Шахна вздрогнул от прикосновения, но тут снова услышал:

— Спаа…

На самой стремнине Шахна увидел мальчугана, который то выныривал, то погружался в воду, хрипел, отплевывался, неистово бил руками, как бьет плавниками попавшаяся на смертельный крючок щука, но река была сильней его неистовства, тянула на дно, и у тонущего не было, наверно, уже сил сопротивляться ее упорству и натиску.

Шахна бросился в воду.

Он загребал широко и мощно. Еще там, на родине, в Мишкине, он плавал как рыба — в семь лет, не отдышавшись, перемахивал через Неман на германский берег — туда и обратно.

Шахна настиг мальчика, вытолкнул его из воды на поверхность и, поддерживая левым плечом, попытался свободной рукой выбраться из водоворота.

Но водоворот сцапал жертву и снова потянул в бездну.

Шахна нырнул на дно, вцепился в несчастного и, отталкиваясь от течения, как от стекла, безостановочно задвигал ногами, прорываясь из бездны на поверхность воды.

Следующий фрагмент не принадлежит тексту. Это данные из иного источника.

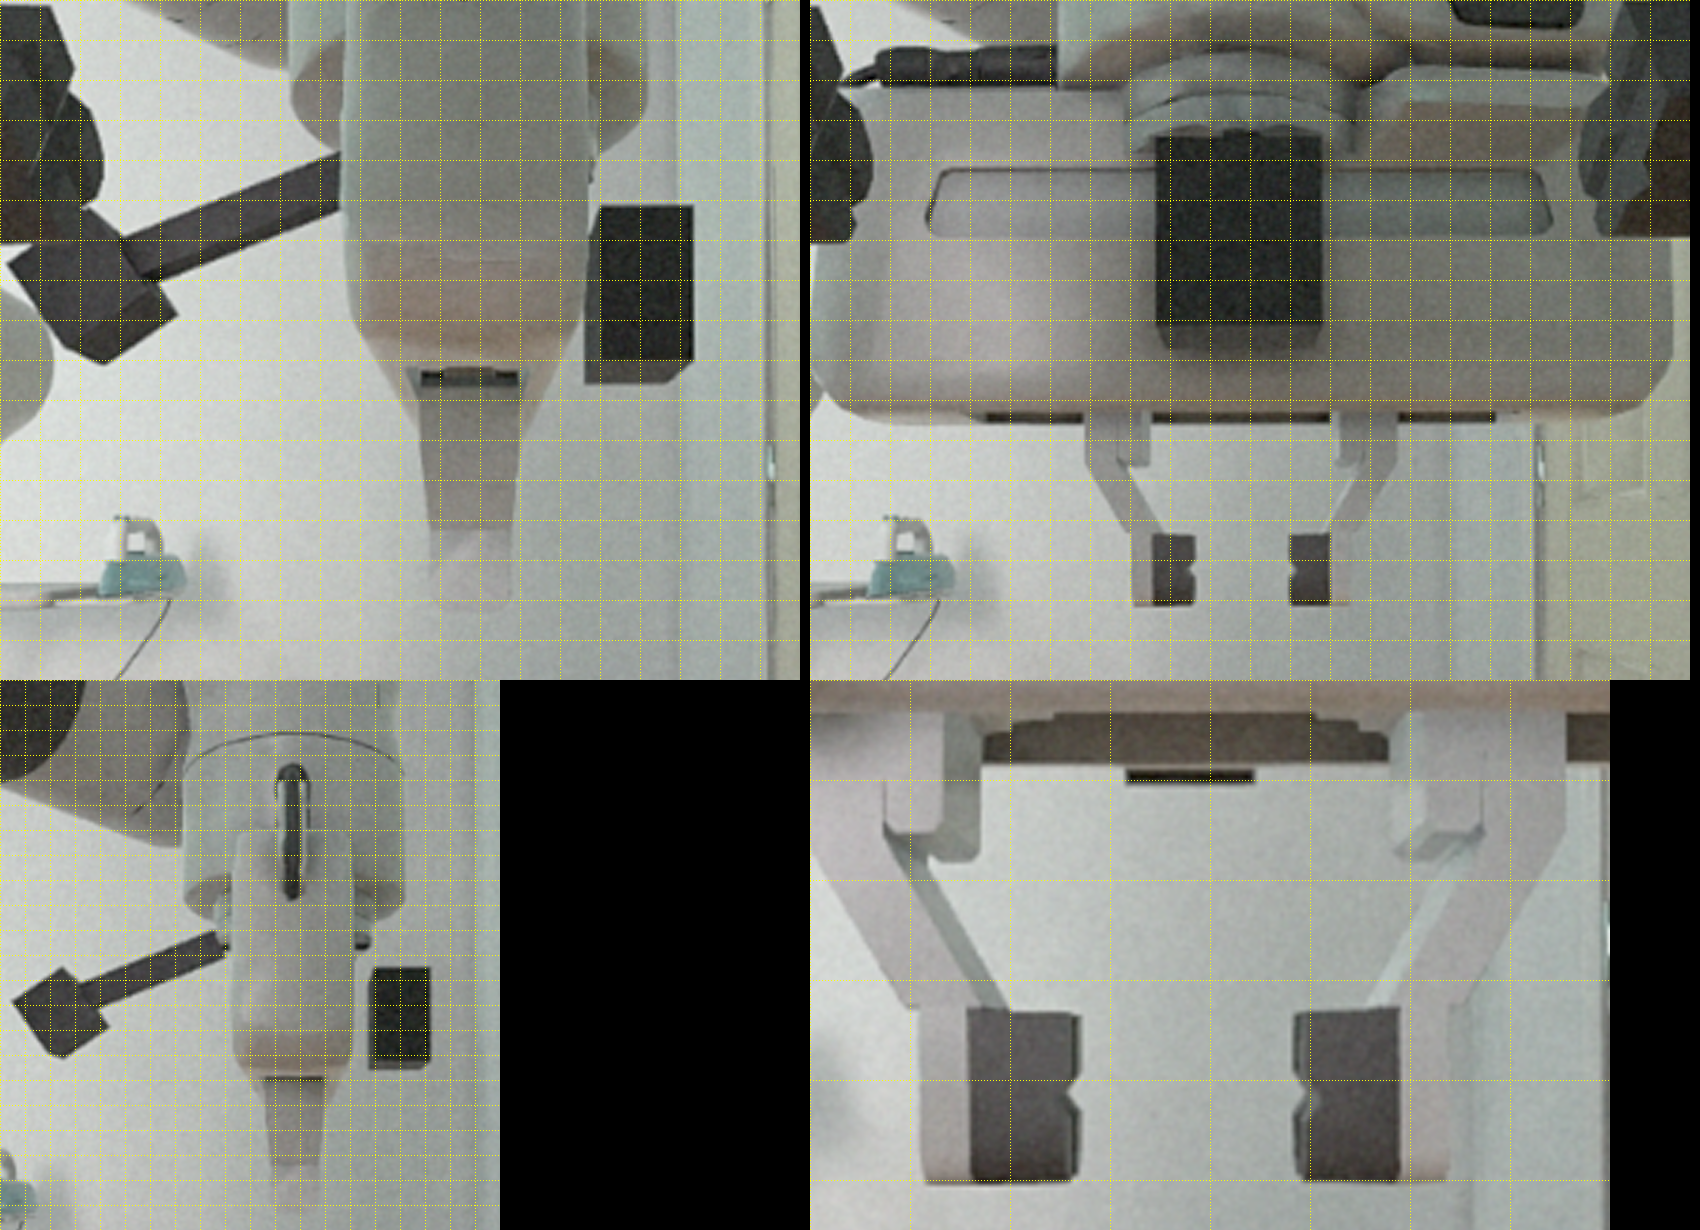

Теперь уже он не отпускал мальчугана и, фыркая, как лошадь, греб к берегу, где задумчивый теленок жевал талес — бесценный подарок почтенного рабби Элиагу.

Весь низ молитвенного покрывала был изжеван и напоминал измочаленную половую тряпку.

Беньямин Иткес, мелькнуло у Шахны, и ноздри его снова раздулись. Но на сей раз пахло тиной, рыбьей чешуей и нагретой сосновой хвоей.

Несчастного мальчугана рвало. Он блевал на траву, на солнечные лучи, которые вместе с вереницей муравьев сновали между ее стеблей. Видно, муравьи искали своего самого храброго и пытливого соратника, смытого с недружественного континента в гибельную воду.

Спасенный мальчик посинел от холода, от ужаса, от бессознательного счастья.

Шахна стоял над ним мокрый, черный, словно пришелец из другого мира.

Когда мальчуган кончил блевать, Шахна принялся растирать его худенькое, белое и нежное, как пух одуванчика, тельце, гладить его веснушчатое лицо, надавливать на веки, и вдруг оба, жертва и спаситель, встретились взглядами и во взгляде каждого были не радость, неблагодарность, а растерянность, даже неприязнь.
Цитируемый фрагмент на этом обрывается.